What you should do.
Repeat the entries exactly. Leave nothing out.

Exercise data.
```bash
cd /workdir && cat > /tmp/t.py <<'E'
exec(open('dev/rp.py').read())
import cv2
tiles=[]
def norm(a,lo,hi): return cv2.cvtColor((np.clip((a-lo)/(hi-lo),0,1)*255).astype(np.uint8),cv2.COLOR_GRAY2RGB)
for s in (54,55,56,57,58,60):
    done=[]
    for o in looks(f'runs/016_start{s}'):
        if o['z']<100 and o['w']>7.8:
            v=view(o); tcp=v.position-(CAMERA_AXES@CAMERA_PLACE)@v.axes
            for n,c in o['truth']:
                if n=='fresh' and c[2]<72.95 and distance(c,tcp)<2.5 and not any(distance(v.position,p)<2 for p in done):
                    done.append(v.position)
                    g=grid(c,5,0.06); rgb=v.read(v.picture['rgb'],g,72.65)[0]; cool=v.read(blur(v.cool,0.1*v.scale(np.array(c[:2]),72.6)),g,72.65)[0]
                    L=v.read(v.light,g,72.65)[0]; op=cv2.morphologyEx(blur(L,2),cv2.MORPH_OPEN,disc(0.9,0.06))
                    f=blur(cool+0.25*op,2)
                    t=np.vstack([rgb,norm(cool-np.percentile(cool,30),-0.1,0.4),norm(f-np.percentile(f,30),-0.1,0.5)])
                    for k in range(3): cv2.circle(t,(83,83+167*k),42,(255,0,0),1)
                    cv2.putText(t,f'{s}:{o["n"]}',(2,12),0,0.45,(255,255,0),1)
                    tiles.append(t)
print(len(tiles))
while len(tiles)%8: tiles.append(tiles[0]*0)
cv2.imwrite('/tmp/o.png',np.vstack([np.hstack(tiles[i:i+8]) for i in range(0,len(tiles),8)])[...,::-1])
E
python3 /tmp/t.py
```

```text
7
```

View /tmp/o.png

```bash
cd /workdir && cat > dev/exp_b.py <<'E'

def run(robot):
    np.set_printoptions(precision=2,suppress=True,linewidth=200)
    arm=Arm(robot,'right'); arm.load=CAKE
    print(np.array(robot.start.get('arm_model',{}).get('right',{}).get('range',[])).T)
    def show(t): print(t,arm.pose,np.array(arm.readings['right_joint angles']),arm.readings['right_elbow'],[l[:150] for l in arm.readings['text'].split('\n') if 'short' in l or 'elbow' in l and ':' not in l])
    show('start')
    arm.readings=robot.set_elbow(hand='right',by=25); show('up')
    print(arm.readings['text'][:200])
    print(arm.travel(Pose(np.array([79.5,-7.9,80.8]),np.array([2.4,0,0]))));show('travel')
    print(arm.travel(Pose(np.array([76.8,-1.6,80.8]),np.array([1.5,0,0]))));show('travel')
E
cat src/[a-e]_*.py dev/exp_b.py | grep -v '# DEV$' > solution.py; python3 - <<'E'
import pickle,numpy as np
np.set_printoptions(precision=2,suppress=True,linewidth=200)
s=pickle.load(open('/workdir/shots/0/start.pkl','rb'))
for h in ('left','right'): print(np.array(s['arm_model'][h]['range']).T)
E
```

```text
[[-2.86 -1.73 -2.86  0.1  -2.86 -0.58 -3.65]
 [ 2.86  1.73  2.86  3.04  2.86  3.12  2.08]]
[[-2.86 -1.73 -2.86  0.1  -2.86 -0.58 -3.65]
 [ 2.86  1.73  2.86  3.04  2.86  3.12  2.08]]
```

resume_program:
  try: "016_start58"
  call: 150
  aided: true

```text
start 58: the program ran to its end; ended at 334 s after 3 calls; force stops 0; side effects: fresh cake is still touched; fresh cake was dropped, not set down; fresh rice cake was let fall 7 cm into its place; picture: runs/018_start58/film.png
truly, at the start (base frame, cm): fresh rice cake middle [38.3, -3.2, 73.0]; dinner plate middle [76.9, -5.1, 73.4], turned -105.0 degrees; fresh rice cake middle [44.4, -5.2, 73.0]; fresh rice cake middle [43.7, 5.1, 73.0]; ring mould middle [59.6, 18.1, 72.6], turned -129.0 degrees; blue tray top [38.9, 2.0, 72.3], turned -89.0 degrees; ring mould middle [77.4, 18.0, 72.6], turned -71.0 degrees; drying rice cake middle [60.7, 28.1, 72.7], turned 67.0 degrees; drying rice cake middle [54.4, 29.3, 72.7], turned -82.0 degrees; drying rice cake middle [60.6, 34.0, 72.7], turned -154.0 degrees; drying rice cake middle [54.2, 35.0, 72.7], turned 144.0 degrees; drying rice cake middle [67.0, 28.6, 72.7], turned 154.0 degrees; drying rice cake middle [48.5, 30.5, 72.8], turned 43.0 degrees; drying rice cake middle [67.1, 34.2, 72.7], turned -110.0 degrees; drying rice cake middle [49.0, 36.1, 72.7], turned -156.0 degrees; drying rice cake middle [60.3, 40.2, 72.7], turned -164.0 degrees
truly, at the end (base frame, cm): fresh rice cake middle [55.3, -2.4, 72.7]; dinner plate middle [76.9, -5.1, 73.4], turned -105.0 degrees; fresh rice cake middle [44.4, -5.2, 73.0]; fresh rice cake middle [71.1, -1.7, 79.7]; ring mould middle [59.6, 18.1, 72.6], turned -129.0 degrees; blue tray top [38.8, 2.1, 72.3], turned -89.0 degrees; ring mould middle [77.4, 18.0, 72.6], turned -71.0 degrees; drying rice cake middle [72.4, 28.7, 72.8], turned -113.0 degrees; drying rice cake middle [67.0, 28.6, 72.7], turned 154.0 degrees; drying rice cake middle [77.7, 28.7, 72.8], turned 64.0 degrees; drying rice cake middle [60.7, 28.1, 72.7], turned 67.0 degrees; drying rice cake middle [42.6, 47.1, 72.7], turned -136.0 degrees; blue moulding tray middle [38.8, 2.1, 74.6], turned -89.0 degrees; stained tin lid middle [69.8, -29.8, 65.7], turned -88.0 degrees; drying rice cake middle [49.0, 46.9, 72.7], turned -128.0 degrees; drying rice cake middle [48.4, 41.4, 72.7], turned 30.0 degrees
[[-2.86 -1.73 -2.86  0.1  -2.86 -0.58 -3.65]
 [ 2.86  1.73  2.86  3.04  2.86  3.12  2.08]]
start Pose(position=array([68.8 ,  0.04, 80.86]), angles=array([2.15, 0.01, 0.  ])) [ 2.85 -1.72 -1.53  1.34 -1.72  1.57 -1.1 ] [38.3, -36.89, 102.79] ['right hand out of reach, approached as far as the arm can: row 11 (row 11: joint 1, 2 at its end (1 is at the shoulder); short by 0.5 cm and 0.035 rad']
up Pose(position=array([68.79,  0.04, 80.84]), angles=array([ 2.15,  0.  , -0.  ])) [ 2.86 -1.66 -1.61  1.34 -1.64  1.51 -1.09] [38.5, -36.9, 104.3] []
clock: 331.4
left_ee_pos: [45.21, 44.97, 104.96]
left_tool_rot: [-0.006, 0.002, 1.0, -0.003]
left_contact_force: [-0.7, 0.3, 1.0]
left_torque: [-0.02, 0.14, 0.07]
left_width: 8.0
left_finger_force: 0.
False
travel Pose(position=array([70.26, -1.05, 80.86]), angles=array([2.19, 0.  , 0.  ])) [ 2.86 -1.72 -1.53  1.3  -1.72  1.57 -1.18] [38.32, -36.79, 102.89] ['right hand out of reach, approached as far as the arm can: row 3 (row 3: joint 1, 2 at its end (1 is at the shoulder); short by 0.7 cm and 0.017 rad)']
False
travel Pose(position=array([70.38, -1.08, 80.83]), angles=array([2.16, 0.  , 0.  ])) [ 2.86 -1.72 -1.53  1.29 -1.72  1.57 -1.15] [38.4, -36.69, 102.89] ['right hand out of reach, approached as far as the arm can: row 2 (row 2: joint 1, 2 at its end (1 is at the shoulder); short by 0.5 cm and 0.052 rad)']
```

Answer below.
```bash
cd /workdir && cat > /tmp/t.py <<'E'
exec(open('dev/rp.py').read())
import cv2
tiles=[]
def norm(a,lo,hi): return cv2.cvtColor((np.clip((a-lo)/(hi-lo),0,1)*255).astype(np.uint8),cv2.COLOR_GRAY2RGB)
for s in (54,55,56,57,58,60):
    done=[]
    for o in looks(f'runs/016_start{s}'):
        if o['z']<100 and o['w']>7.8:
            v=view(o); tcp=v.position-(CAMERA_AXES@CAMERA_PLACE)@v.axes
            for n,c in o['truth']:
                if n=='fresh' and c[2]<72.95 and distance(c,tcp)<2.5 and not any(distance(v.position,p)<2 for p in done):
                    done.append(v.position)
                    g=grid(c,5,0.06); rgb=v.read(v.picture['rgb'],g,72.65)[0]; cool=v.read(blur(v.cool,0.1*v.scale(np.array(c[:2]),72.6)),g,72.65)[0]
                    L=v.read(v.light,g,72.65)[0]; op=cv2.morphologyEx(blur(L,2),cv2.MORPH_OPEN,disc(0.9,0.06))
                    f=blur(cool+0.25*op,2)
                    t=np.vstack([rgb,norm(cool-np.percentile(cool,30),-0.1,0.4),norm(f-np.percentile(f,30),-0.1,0.5)])
                    for k in range(3): cv2.circle(t,(83,83+167*k),42,(255,0,0),1)
                    cv2.putText(t,f'{s}:{o["n"]}',(2,12),0,0.45,(255,255,0),1)
                    tiles.append(t)
print(len(tiles))
while len(tiles)%8: tiles.append(tiles[0]*0)
cv2.imwrite('/tmp/o.png',np.vstack([np.hstack(tiles[i:i+8]) for i in range(0,len(tiles),8)])[...,::-1])
E
python3 /tmp/t.py
```

```text
7
```

View /tmp/o.png

```bash
cd /workdir && cat > dev/exp_b.py <<'E'

def run(robot):
    np.set_printoptions(precision=2,suppress=True,linewidth=200)
    arm=Arm(robot,'right'); arm.load=CAKE
    print(np.array(robot.start.get('arm_model',{}).get('right',{}).get('range',[])).T)
    def show(t): print(t,arm.pose,np.array(arm.readings['right_joint angles']),arm.readings['right_elbow'],[l[:150] for l in arm.readings['text'].split('\n') if 'short' in l or 'elbow' in l and ':' not in l])
    show('start')
    arm.readings=robot.set_elbow(hand='right',by=25); show('up')
    print(arm.readings['text'][:200])
    print(arm.travel(Pose(np.array([79.5,-7.9,80.8]),np.array([2.4,0,0]))));show('travel')
    print(arm.travel(Pose(np.array([76.8,-1.6,80.8]),np.array([1.5,0,0]))));show('travel')
E
cat src/[a-e]_*.py dev/exp_b.py | grep -v '# DEV$' > solution.py; python3 - <<'E'
import pickle,numpy as np
np.set_printoptions(precision=2,suppress=True,linewidth=200)
s=pickle.load(open('/workdir/shots/0/start.pkl','rb'))
for h in ('left','right'): print(np.array(s['arm_model'][h]['range']).T)
E
```

```text
[[-2.86 -1.73 -2.86  0.1  -2.86 -0.58 -3.65]
 [ 2.86  1.73  2.86  3.04  2.86  3.12  2.08]]
[[-2.86 -1.73 -2.86  0.1  -2.86 -0.58 -3.65]
 [ 2.86  1.73  2.86  3.04  2.86  3.12  2.08]]
```

resume_program:
  try: "016_start58"
  call: 150
  aided: true

```text
start 58: the program ran to its end; ended at 334 s after 3 calls; force stops 0; side effects: fresh cake is still touched; fresh cake was dropped, not set down; fresh rice cake was let fall 7 cm into its place; picture: runs/018_start58/film.png
truly, at the start (base frame, cm): fresh rice cake middle [38.3, -3.2, 73.0]; dinner plate middle [76.9, -5.1, 73.4], turned -105.0 degrees; fresh rice cake middle [44.4, -5.2, 73.0]; fresh rice cake middle [43.7, 5.1, 73.0]; ring mould middle [59.6, 18.1, 72.6], turned -129.0 degrees; blue tray top [38.9, 2.0, 72.3], turned -89.0 degrees; ring mould middle [77.4, 18.0, 72.6], turned -71.0 degrees; drying rice cake middle [60.7, 28.1, 72.7], turned 67.0 degrees; drying rice cake middle [54.4, 29.3, 72.7], turned -82.0 degrees; drying rice cake middle [60.6, 34.0, 72.7], turned -154.0 degrees; drying rice cake middle [54.2, 35.0, 72.7], turned 144.0 degrees; drying rice cake middle [67.0, 28.6, 72.7], turned 154.0 degrees; drying rice cake middle [48.5, 30.5, 72.8], turned 43.0 degrees; drying rice cake middle [67.1, 34.2, 72.7], turned -110.0 degrees; drying rice cake middle [49.0, 36.1, 72.7], turned -156.0 degrees; drying rice cake middle [60.3, 40.2, 72.7], turned -164.0 degrees
truly, at the end (base frame, cm): fresh rice cake middle [55.3, -2.4, 72.7]; dinner plate middle [76.9, -5.1, 73.4], turned -105.0 degrees; fresh rice cake middle [44.4, -5.2, 73.0]; fresh rice cake middle [71.1, -1.7, 79.7]; ring mould middle [59.6, 18.1, 72.6], turned -129.0 degrees; blue tray top [38.8, 2.1, 72.3], turned -89.0 degrees; ring mould middle [77.4, 18.0, 72.6], turned -71.0 degrees; drying rice cake middle [72.4, 28.7, 72.8], turned -113.0 degrees; drying rice cake middle [67.0, 28.6, 72.7], turned 154.0 degrees; drying rice cake middle [77.7, 28.7, 72.8], turned 64.0 degrees; drying rice cake middle [60.7, 28.1, 72.7], turned 67.0 degrees; drying rice cake middle [42.6, 47.1, 72.7], turned -136.0 degrees; blue moulding tray middle [38.8, 2.1, 74.6], turned -89.0 degrees; stained tin lid middle [69.8, -29.8, 65.7], turned -88.0 degrees; drying rice cake middle [49.0, 46.9, 72.7], turned -128.0 degrees; drying rice cake middle [48.4, 41.4, 72.7], turned 30.0 degrees
[[-2.86 -1.73 -2.86  0.1  -2.86 -0.58 -3.65]
 [ 2.86  1.73  2.86  3.04  2.86  3.12  2.08]]
start Pose(position=array([68.8 ,  0.04, 80.86]), angles=array([2.15, 0.01, 0.  ])) [ 2.85 -1.72 -1.53  1.34 -1.72  1.57 -1.1 ] [38.3, -36.89, 102.79] ['right hand out of reach, approached as far as the arm can: row 11 (row 11: joint 1, 2 at its end (1 is at the shoulder); short by 0.5 cm and 0.035 rad']
up Pose(position=array([68.79,  0.04, 80.84]), angles=array([ 2.15,  0.  , -0.  ])) [ 2.86 -1.66 -1.61  1.34 -1.64  1.51 -1.09] [38.5, -36.9, 104.3] []
clock: 331.4
left_ee_pos: [45.21, 44.97, 104.96]
left_tool_rot: [-0.006, 0.002, 1.0, -0.003]
left_contact_force: [-0.7, 0.3, 1.0]
left_torque: [-0.02, 0.14, 0.07]
left_width: 8.0
left_finger_force: 0.
False
travel Pose(position=array([70.26, -1.05, 80.86]), angles=array([2.19, 0.  , 0.  ])) [ 2.86 -1.72 -1.53  1.3  -1.72  1.57 -1.18] [38.32, -36.79, 102.89] ['right hand out of reach, approached as far as the arm can: row 3 (row 3: joint 1, 2 at its end (1 is at the shoulder); short by 0.7 cm and 0.017 rad)']
False
travel Pose(position=array([70.38, -1.08, 80.83]), angles=array([2.16, 0.  , 0.  ])) [ 2.86 -1.72 -1.53  1.29 -1.72  1.57 -1.15] [38.4, -36.69, 102.89] ['right hand out of reach, approached as far as the arm can: row 2 (row 2: joint 1, 2 at its end (1 is at the shoulder); short by 0.5 cm and 0.052 rad)']
```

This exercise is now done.